The UK will move to regulate ESG ratings, the reform announced a year after it was revealed that companies feared being “penalised” by ESG assessments that did not “fairly reflect” their true performance.
News of fresh regulation came from chancellor Rachel Reeves, while she was in the US and Canada drumming up support for investment in the UK. She also announced a pension fund investment review aimed at encouraging fund managers to invest more in the UK, particularly in infrastructure.
During her visit, Reeves nodded to investors attending an upcoming investors’ summit she will host in October: “They recognise we have taken some difficult decisions to fix the foundations of our economy and set us on a path to sustained economic growth as government’s number one mission—it is only by doing so that we can capitalise on Britain’s immense investment potential.”
It is reported that the Financial Conduct Authority will develop the regulation. Last year, however, it was the Financial Reporting Council that produced research revealing concerns with ESG ratings agencies and their methodologies.
The report found corporate leaders were “concerned” that investors placed reliance on “headline ratings” from up to 30 global ESG ratings agencies, and the “potential existed for companies to be penalised on the basis of a rating that, in their opinion, did not fairly reflect the company’s actions or performance”.
‘Play the game’
Companies, the report said, therefore “play the game” of complying with requests for information “in the hope that they would receive a positive rating”.
The research, conducted by the University of Durham with the governance consultancy Morrow Sodali, also found that there are many ESG ratings with differing approaches. “This means there are considerable differences in terms of the reliability of the research and the approach taken to collecting and interpreting data, as well as the particular data points that are used.” This, in turn, has had a “significant impact” on the volumes of data collected and published by companies.
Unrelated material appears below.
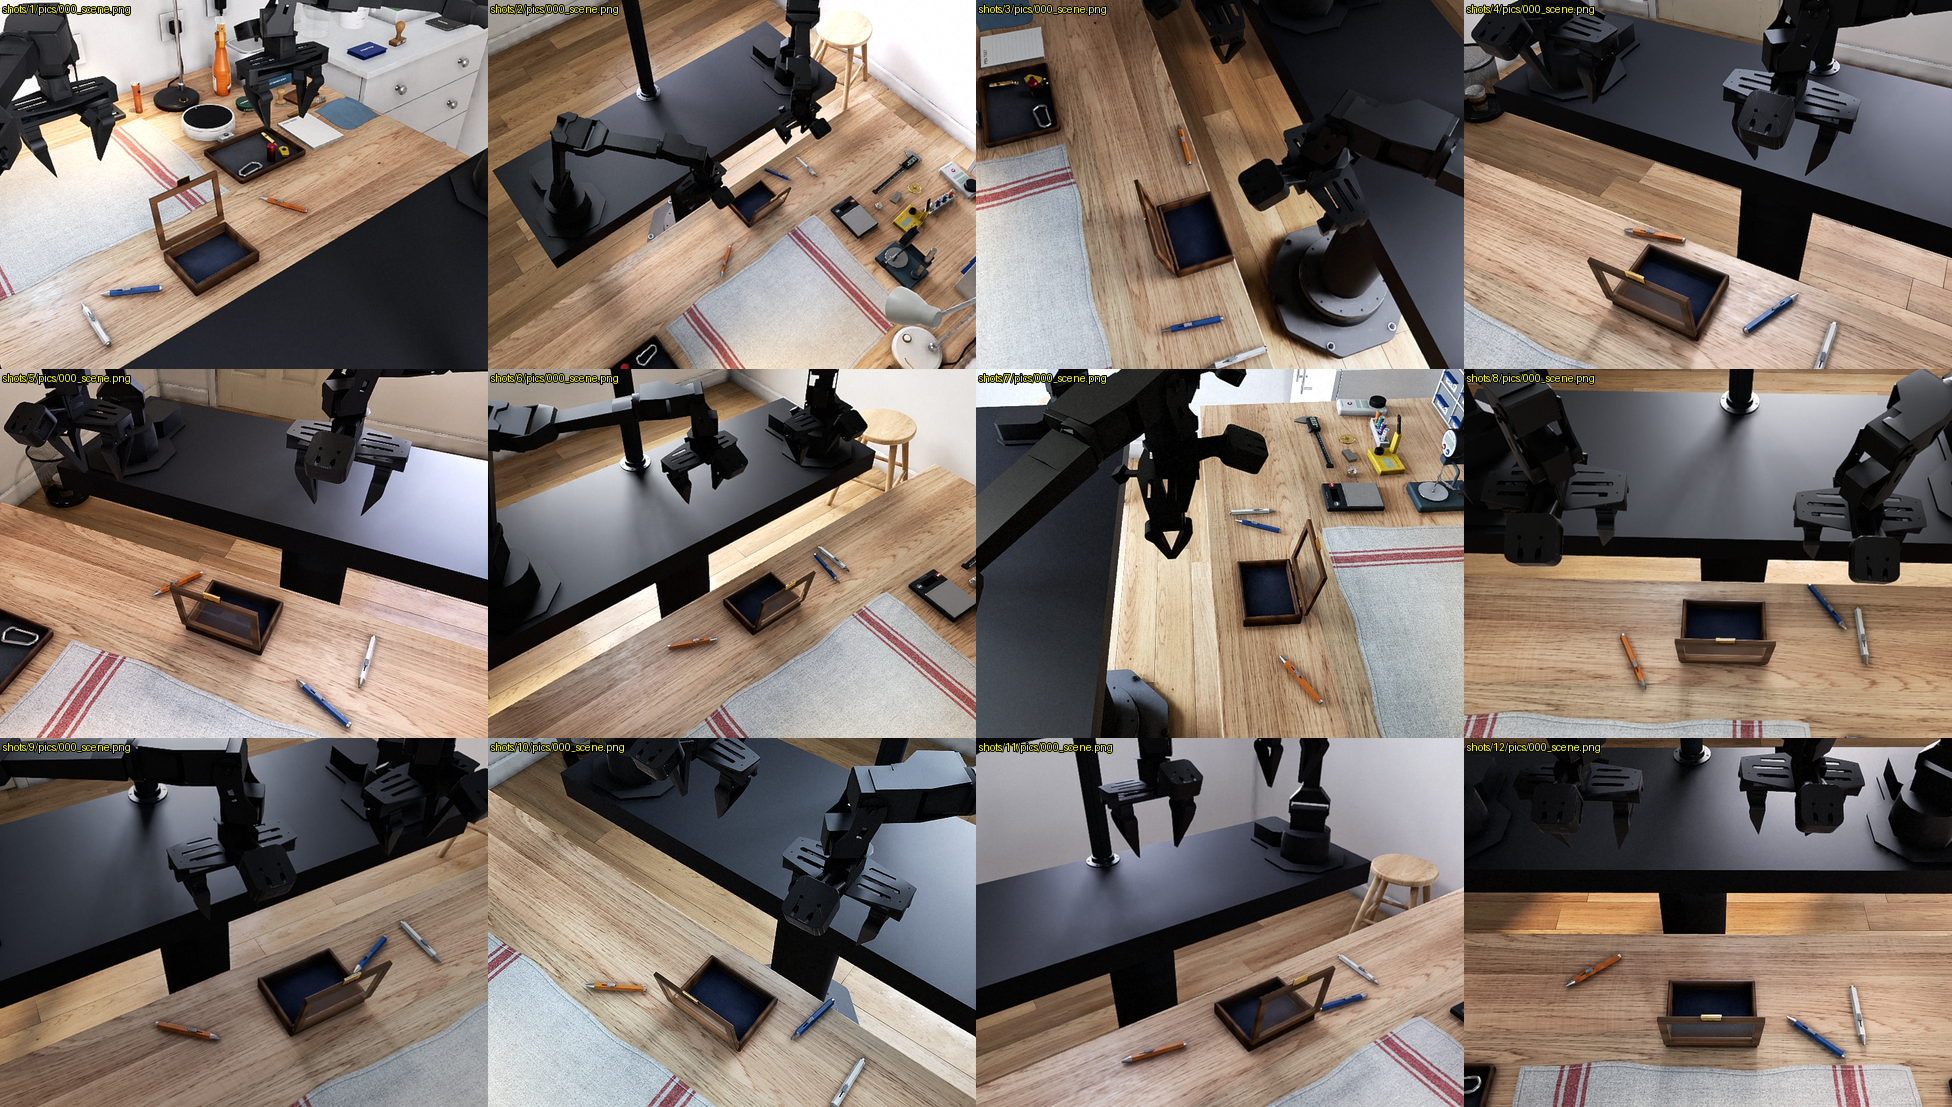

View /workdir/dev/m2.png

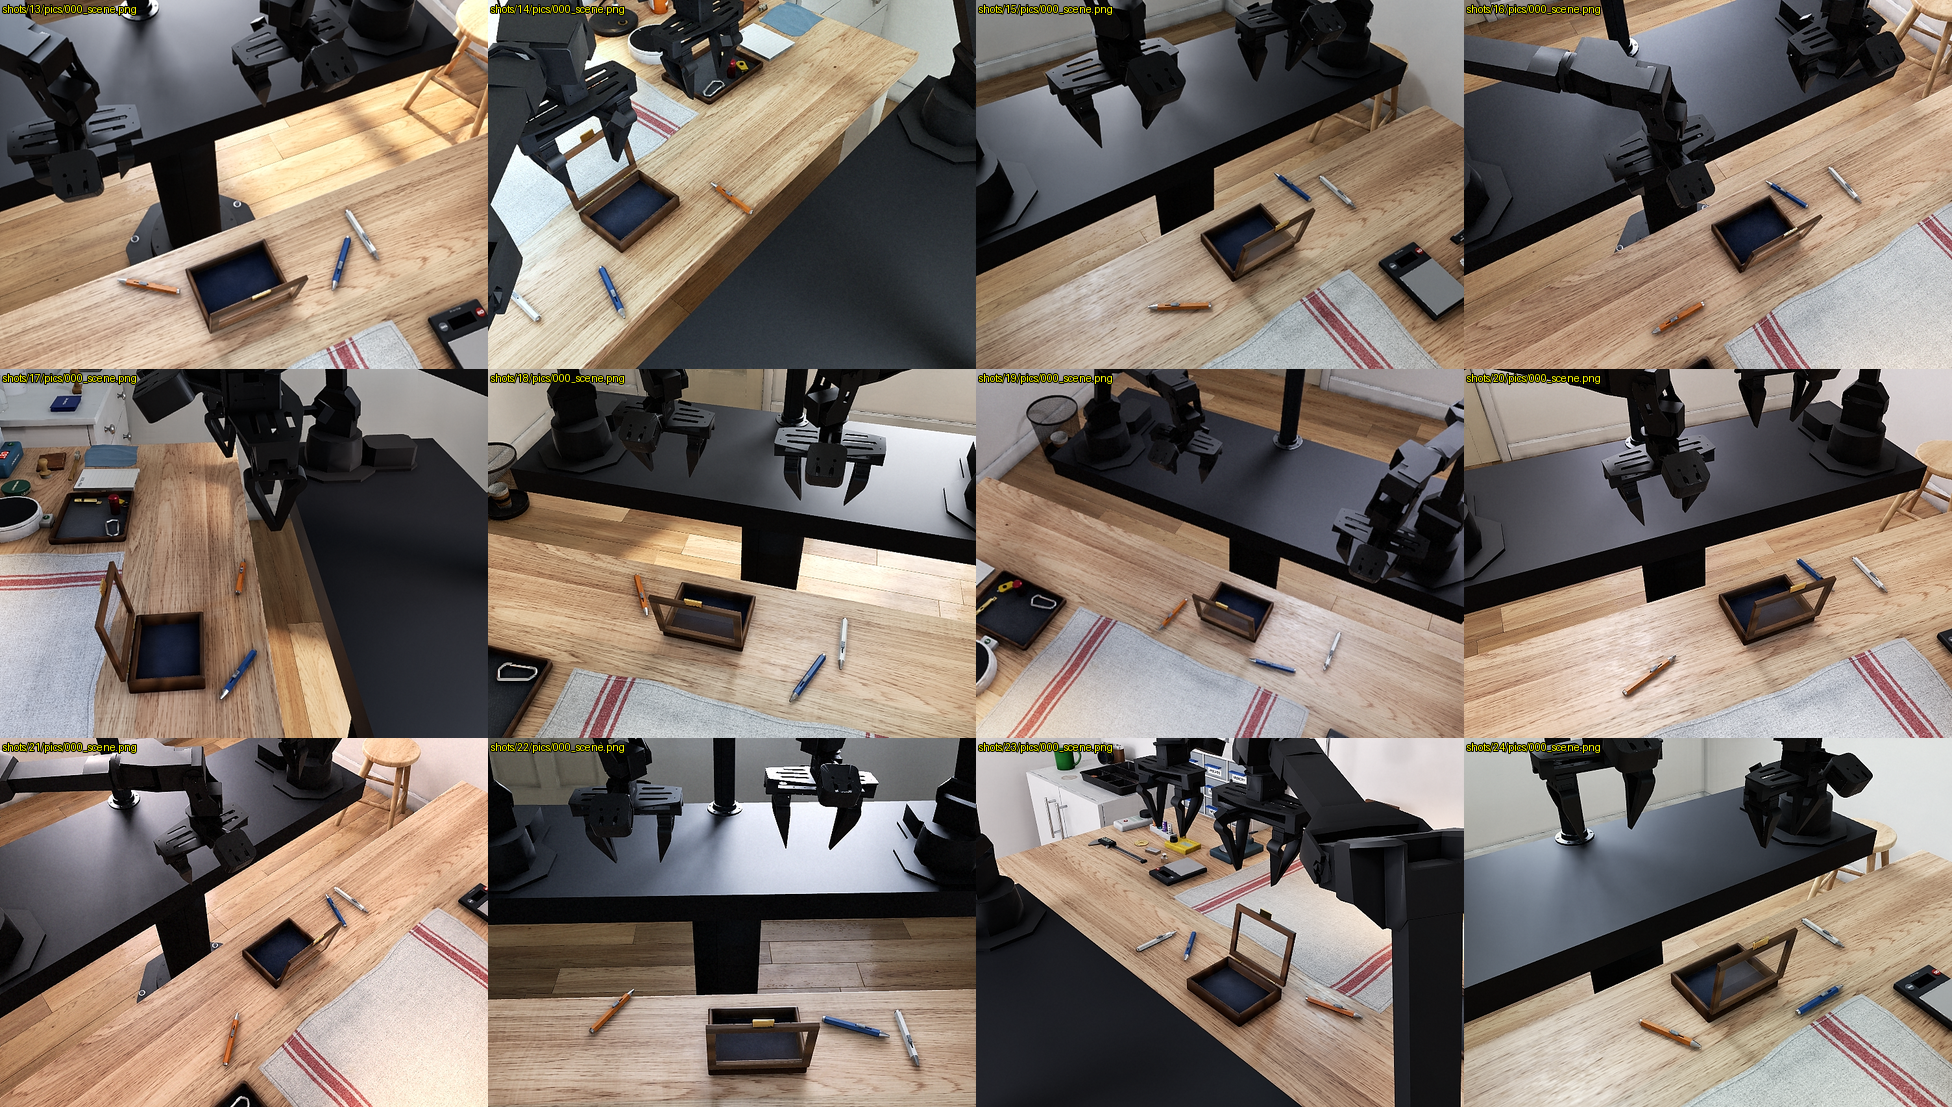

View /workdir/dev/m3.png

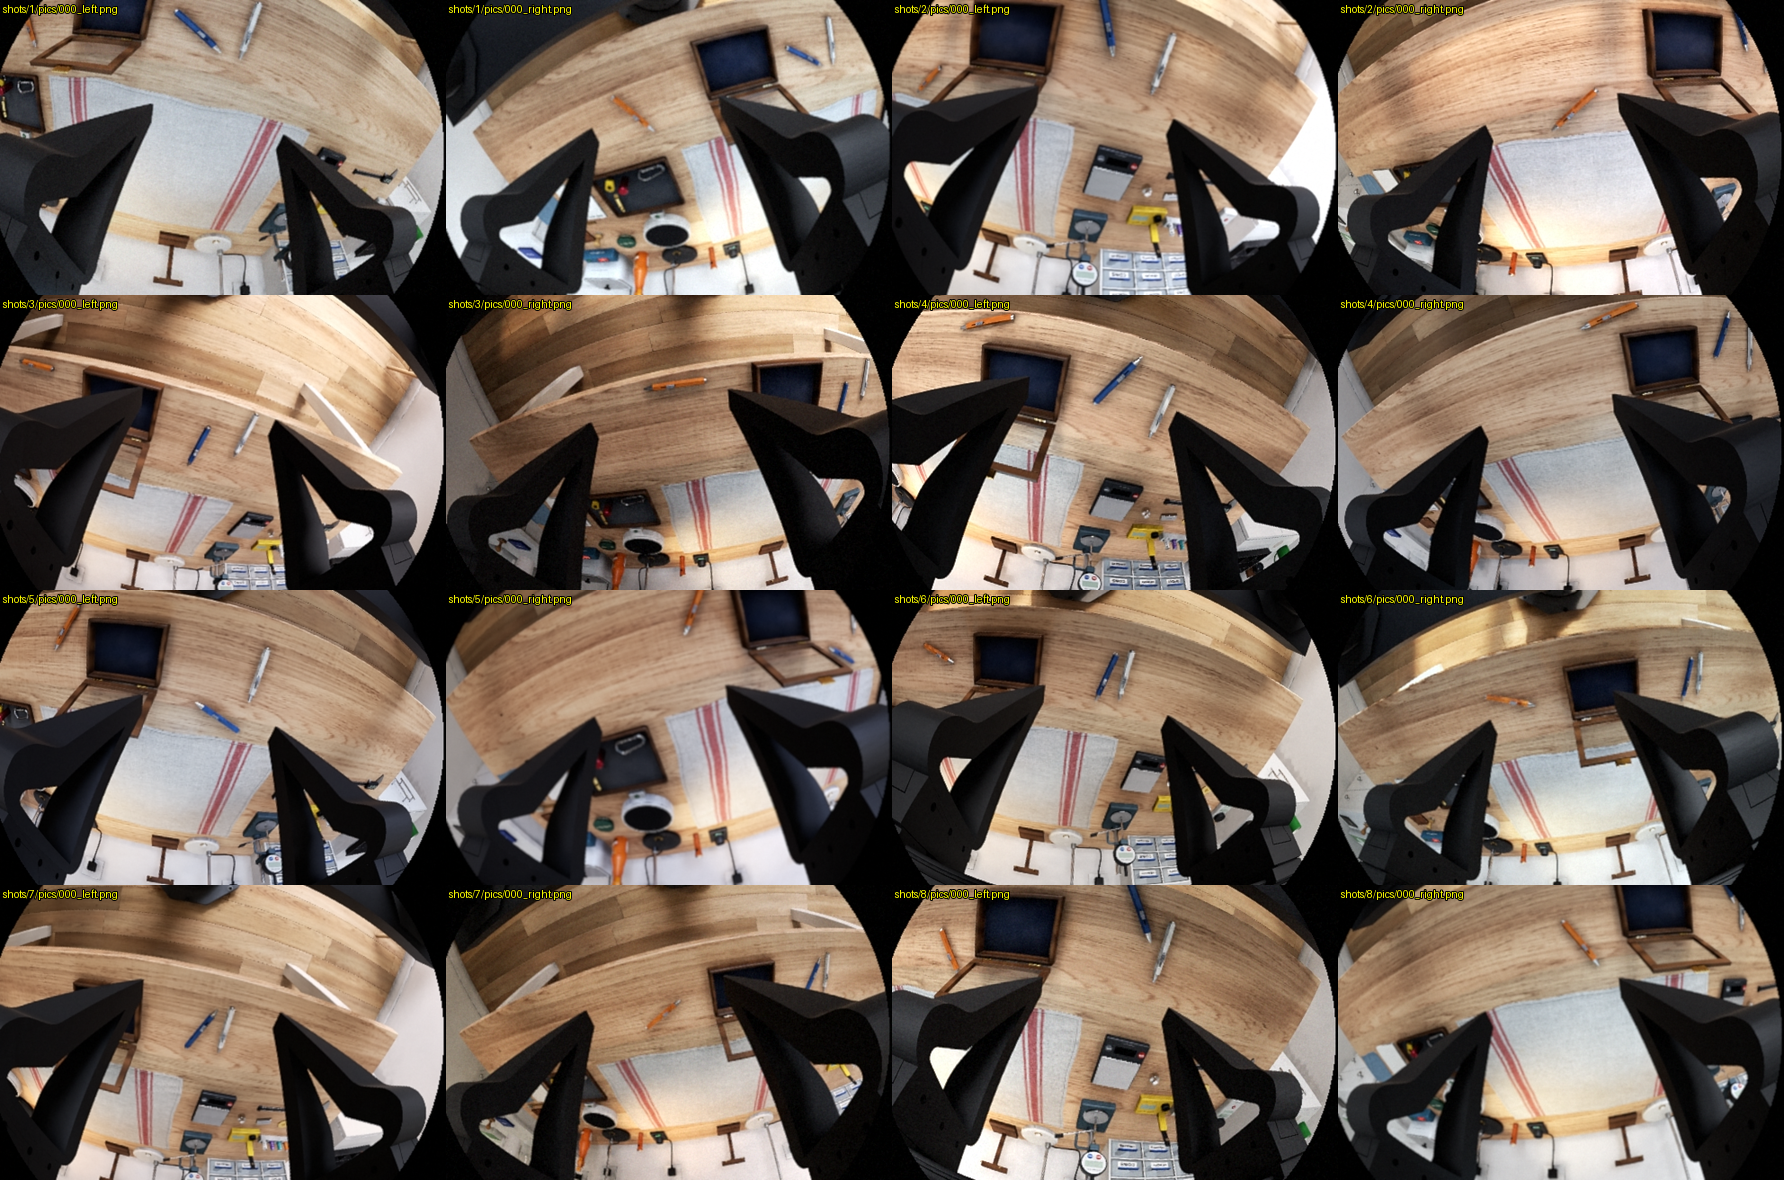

Investors told researchers they use the ratings “as a source of data” rather than relying on them as a primary decision-making tool.
Despite that, research has previously found that a significant number of investors believe annual reports contain “greenwashing”—exaggerated environmental claims.
In search of transparency
Companies and investors said they wanted more transparency on the methodologies used by the ratings agencies.
The Financial Times reports that UK legislation will mirror regulation elsewhere in the world, including the European Union.
Not yet implemented, the EU’s regulation has focused on ensuring ESG ratings providers are independent of the companies they rate and on rules to manage conflicts of interest.
Providers will also need to seek authorisation to operate and make disclosures on their methodologies. There are also standards for data quality.
There have been concerns elsewhere. In the US, where ESG has become part of a highly polarised political debate, regulators have previously expressed concern about ESG ratings. Regulators at the Securities and Exchange Commission recently suspended the introduction of new climate risk reporting rules after they were contested in a court action.
While driven by worthy aims, the world of ESG has been beset by controversy and scepticism. The UK government hopes to bolster the investment landscape with regulation that will strengthen the credibility of ESG claims with regulation that will match neighbouring markets.